The key thing to know about both the People page and the local briefs section is that we try only to include those events that are open to the public. Whether they are free or not, they must be open to the public.
Some clubs wonder why their meeting notices are not included while others are. This comes down to whether or not the public is welcome. Many times local clubs announce their speakers or programs for upcoming meetings and note that, “visitors are welcome,” or “the public is invited to attend.” We are always happy to run that notice if the information is received early enough.
If somebody calls about a special program or speaker at a meeting that is not open to the public, we invite that organization to purchase an advertisement.
There are a few reasons why we do this.
• First, we pride ourselves on having a majority of the newspaper’s content focused on local events, but there are only so many column inches in a given day’s edition. We’d like to save that space for events that are open to the entire community.

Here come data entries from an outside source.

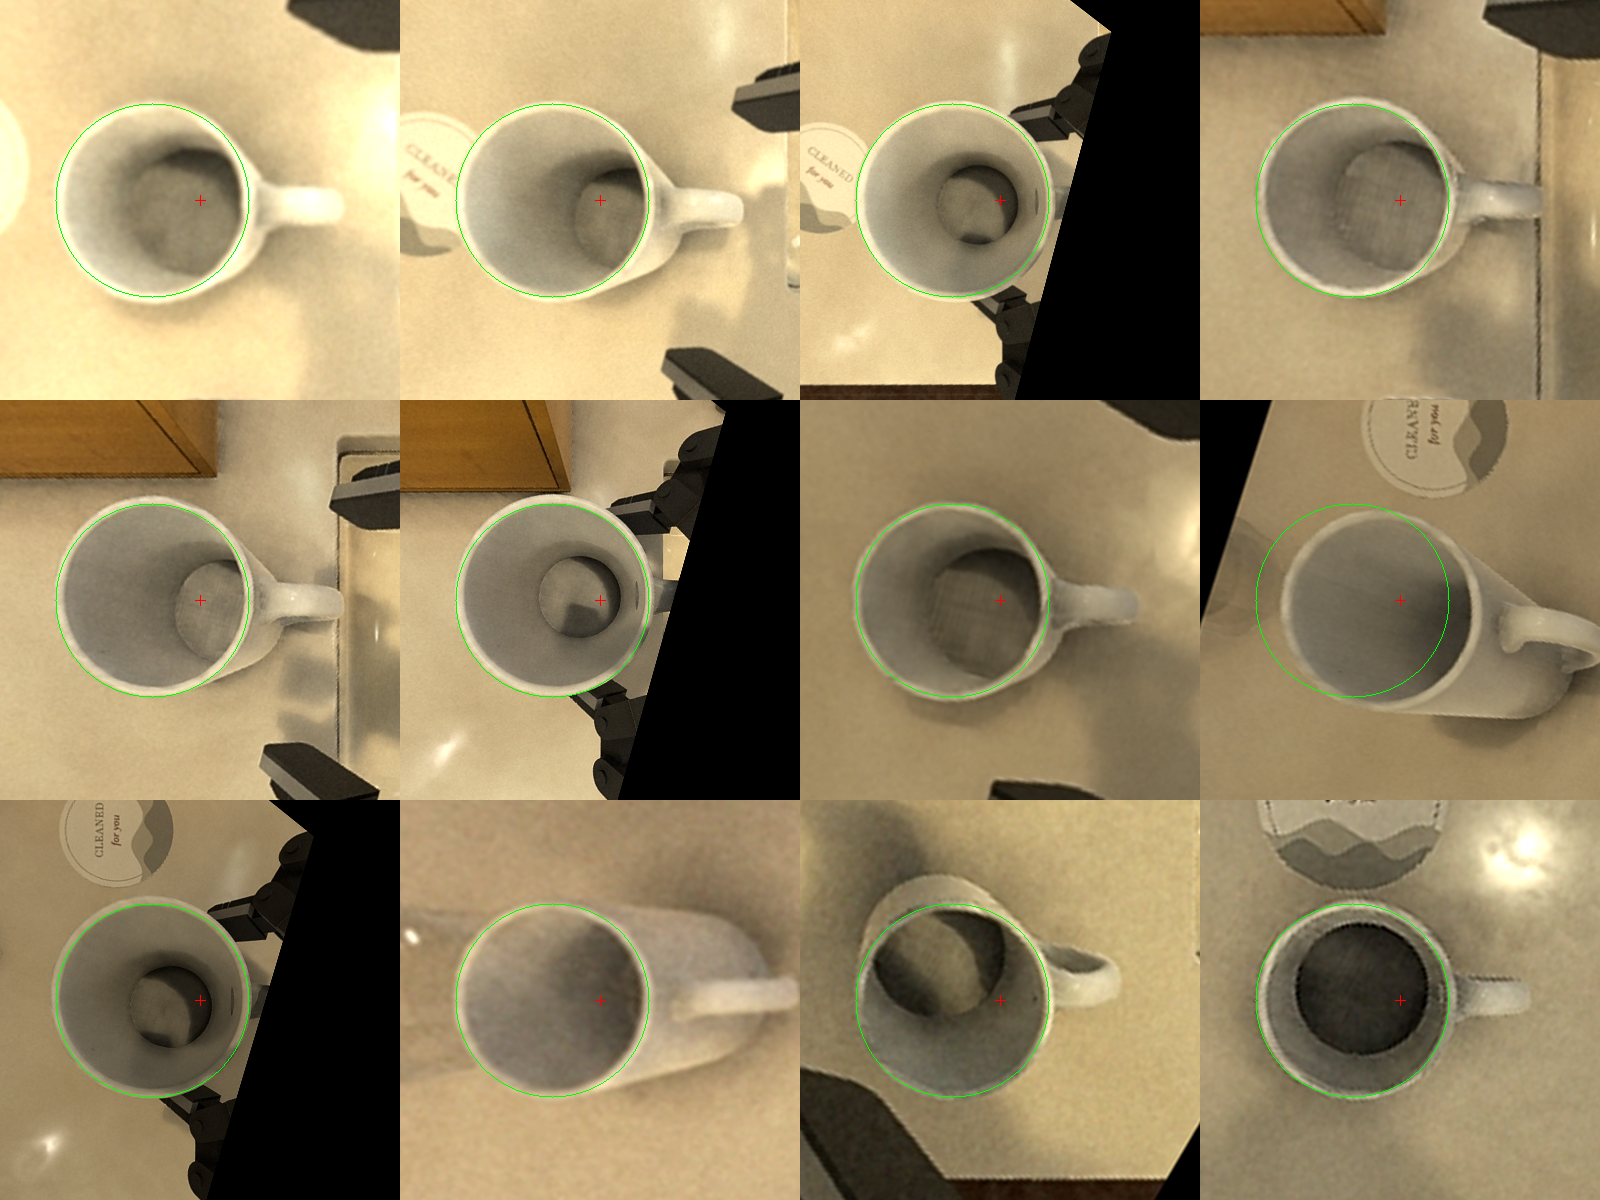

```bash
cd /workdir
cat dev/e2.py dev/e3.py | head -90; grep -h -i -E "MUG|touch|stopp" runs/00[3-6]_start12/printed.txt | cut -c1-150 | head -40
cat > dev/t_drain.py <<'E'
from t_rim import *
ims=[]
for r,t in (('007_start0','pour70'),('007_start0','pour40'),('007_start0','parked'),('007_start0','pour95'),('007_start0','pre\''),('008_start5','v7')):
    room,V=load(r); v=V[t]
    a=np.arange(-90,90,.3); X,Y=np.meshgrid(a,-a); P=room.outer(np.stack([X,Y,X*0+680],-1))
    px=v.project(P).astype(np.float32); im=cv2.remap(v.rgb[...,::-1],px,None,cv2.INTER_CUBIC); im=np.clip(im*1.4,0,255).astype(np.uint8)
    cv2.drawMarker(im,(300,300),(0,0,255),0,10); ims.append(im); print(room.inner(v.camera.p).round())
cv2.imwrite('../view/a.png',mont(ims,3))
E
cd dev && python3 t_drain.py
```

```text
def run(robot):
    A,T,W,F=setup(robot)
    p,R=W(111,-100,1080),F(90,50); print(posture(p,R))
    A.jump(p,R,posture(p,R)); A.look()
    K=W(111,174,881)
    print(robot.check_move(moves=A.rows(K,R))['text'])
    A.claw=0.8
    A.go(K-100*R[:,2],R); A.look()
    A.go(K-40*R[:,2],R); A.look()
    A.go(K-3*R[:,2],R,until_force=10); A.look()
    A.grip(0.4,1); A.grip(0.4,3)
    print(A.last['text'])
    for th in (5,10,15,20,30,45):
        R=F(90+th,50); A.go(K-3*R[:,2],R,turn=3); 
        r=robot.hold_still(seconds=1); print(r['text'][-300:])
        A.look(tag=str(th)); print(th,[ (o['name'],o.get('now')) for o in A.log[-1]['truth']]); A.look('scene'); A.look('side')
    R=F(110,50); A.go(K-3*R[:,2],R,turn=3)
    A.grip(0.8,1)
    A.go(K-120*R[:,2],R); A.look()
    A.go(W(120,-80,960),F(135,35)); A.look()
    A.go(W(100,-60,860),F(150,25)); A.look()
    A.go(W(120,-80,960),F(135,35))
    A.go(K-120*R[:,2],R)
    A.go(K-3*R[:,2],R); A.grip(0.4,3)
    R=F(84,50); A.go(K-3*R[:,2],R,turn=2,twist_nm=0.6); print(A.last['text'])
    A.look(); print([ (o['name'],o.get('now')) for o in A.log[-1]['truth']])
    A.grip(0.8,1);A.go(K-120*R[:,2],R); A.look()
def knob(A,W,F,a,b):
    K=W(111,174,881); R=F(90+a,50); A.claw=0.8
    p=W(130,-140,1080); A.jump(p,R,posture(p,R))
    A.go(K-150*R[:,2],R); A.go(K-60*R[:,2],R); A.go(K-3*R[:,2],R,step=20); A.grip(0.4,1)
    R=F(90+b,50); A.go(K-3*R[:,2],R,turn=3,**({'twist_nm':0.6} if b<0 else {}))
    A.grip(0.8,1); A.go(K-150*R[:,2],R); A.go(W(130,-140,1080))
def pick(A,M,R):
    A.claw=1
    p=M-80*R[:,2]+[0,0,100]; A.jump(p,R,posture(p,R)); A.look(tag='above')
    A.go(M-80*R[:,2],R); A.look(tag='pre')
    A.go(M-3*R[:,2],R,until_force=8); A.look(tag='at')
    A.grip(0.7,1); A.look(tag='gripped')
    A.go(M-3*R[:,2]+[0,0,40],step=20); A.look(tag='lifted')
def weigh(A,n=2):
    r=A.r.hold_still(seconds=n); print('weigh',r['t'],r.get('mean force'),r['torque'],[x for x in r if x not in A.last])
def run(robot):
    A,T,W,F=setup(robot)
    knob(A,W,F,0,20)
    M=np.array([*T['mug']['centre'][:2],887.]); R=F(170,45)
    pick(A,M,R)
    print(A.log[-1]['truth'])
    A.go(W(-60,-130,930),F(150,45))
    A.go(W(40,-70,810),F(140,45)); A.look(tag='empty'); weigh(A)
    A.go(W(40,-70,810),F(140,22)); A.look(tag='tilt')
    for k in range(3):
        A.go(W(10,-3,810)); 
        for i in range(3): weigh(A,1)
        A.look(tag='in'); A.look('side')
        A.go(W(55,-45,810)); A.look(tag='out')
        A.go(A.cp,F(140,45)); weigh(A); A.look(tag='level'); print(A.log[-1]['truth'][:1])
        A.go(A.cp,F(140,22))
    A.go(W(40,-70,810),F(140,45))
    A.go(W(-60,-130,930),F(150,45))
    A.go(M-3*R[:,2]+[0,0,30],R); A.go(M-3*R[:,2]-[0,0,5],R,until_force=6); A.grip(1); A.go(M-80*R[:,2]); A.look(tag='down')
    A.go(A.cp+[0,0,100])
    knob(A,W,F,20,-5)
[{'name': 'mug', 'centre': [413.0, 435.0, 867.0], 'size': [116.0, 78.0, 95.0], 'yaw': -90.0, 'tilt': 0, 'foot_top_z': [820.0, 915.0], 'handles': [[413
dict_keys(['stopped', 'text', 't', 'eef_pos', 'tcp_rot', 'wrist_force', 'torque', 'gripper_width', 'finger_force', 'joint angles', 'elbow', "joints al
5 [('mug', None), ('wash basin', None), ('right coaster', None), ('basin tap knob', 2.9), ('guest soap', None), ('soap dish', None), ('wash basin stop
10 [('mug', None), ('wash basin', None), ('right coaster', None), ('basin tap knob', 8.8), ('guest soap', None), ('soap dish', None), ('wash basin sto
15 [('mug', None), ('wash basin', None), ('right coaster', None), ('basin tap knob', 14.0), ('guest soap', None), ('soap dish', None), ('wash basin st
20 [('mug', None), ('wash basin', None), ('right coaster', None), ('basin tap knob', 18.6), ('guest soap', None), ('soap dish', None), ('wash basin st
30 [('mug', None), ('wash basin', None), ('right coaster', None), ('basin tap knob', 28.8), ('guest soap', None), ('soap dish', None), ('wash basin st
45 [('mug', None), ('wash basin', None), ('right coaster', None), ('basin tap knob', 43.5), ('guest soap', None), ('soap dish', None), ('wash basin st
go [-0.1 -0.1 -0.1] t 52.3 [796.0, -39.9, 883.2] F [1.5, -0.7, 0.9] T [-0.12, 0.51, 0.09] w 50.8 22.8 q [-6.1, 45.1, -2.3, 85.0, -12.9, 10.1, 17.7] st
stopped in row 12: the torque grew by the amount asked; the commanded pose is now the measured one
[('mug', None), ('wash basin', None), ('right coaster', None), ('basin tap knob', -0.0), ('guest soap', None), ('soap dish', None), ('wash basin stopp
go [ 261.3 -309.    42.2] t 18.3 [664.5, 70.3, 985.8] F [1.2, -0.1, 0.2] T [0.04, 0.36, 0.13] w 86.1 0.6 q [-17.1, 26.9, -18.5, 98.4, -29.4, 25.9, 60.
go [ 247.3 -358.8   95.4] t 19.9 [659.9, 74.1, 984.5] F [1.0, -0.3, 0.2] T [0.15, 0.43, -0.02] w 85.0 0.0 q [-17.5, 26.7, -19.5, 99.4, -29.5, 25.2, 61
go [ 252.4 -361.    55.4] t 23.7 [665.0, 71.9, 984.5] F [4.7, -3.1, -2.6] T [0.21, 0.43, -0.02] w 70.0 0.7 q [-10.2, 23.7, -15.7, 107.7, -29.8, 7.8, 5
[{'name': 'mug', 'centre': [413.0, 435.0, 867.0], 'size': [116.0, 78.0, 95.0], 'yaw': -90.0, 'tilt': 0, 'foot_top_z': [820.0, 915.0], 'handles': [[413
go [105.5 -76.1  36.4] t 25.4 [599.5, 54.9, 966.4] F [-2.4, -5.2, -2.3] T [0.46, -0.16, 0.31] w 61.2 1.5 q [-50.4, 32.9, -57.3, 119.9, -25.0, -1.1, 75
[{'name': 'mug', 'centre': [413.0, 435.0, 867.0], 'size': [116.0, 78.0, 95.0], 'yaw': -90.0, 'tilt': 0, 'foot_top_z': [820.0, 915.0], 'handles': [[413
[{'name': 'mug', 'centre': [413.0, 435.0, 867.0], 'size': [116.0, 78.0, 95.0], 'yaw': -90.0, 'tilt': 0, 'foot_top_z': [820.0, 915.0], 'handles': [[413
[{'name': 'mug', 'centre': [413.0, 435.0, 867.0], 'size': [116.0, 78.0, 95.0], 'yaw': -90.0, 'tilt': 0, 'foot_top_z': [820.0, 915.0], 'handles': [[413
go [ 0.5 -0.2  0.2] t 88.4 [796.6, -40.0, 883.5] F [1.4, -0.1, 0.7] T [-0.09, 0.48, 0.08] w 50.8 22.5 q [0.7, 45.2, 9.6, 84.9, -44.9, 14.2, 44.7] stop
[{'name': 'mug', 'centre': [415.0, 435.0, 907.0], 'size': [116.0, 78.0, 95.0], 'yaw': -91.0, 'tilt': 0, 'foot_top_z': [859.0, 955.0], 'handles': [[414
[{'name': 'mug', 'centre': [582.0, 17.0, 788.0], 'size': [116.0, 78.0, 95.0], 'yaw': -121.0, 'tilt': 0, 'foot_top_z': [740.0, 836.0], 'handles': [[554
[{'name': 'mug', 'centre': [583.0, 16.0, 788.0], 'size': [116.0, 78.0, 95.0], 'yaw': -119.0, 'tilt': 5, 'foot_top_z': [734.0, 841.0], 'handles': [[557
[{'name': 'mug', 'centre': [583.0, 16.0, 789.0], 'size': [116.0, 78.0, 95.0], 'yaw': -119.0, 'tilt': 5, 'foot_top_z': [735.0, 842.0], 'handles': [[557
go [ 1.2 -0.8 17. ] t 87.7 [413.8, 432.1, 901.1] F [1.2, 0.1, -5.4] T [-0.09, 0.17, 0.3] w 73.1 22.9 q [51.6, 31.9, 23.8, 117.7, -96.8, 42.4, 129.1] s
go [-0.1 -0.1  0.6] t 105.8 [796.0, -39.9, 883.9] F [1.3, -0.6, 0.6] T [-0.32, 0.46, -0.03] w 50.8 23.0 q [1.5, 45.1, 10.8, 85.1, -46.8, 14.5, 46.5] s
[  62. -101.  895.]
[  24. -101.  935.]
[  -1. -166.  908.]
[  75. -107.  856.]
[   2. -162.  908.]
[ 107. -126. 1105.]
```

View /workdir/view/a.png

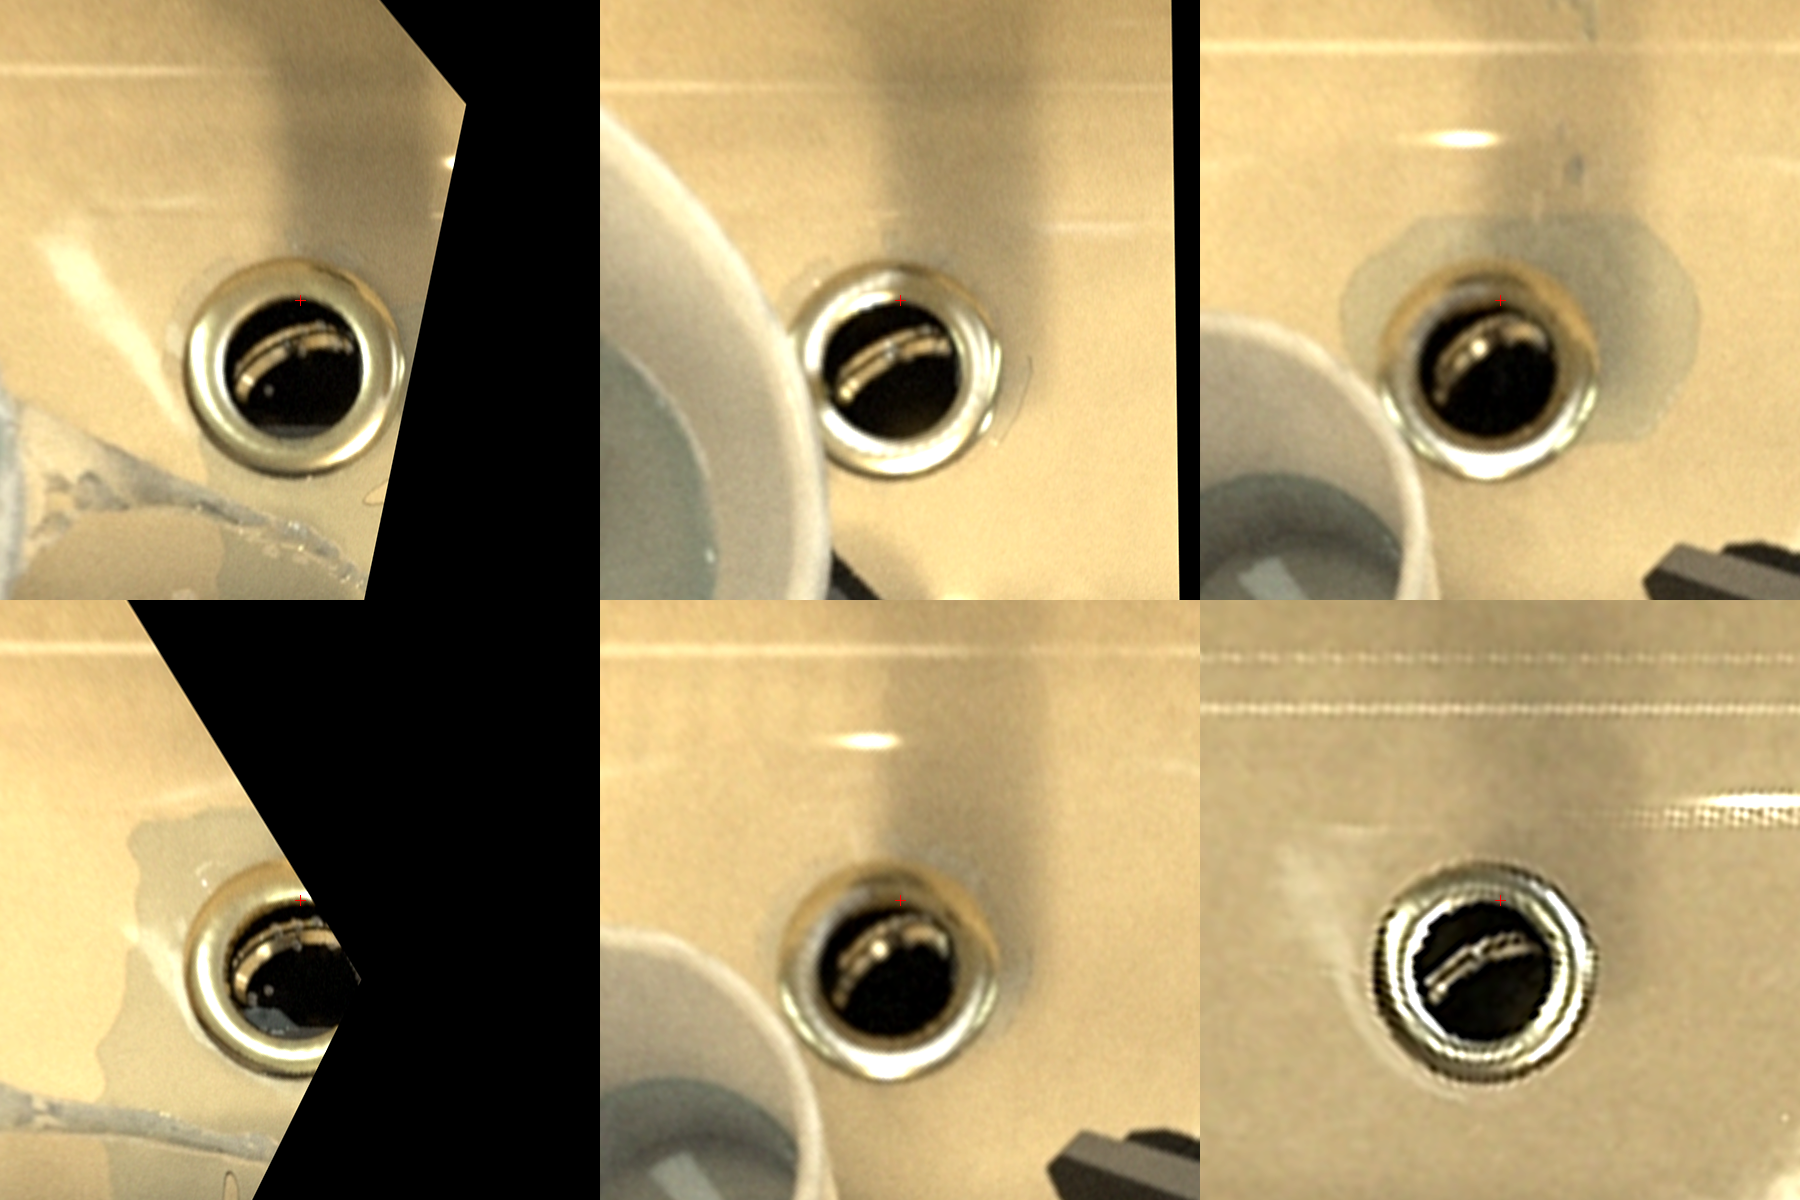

• Secondly, if the Press did not focus on events that are open to the general public, the newspaper could easily become a “newsletter” for all of the local clubs and organizations. This is not our primary mission.
• Lastly, the Press is a business. Like any other business, we rely on revenue to stay afloat. We choose to draw the line on free versus paid advertising based on public openness and availability.
This is not always a policy people or organizations like, but as our public service in this area continues to grow, it is one we hope readers will understand and appreciate.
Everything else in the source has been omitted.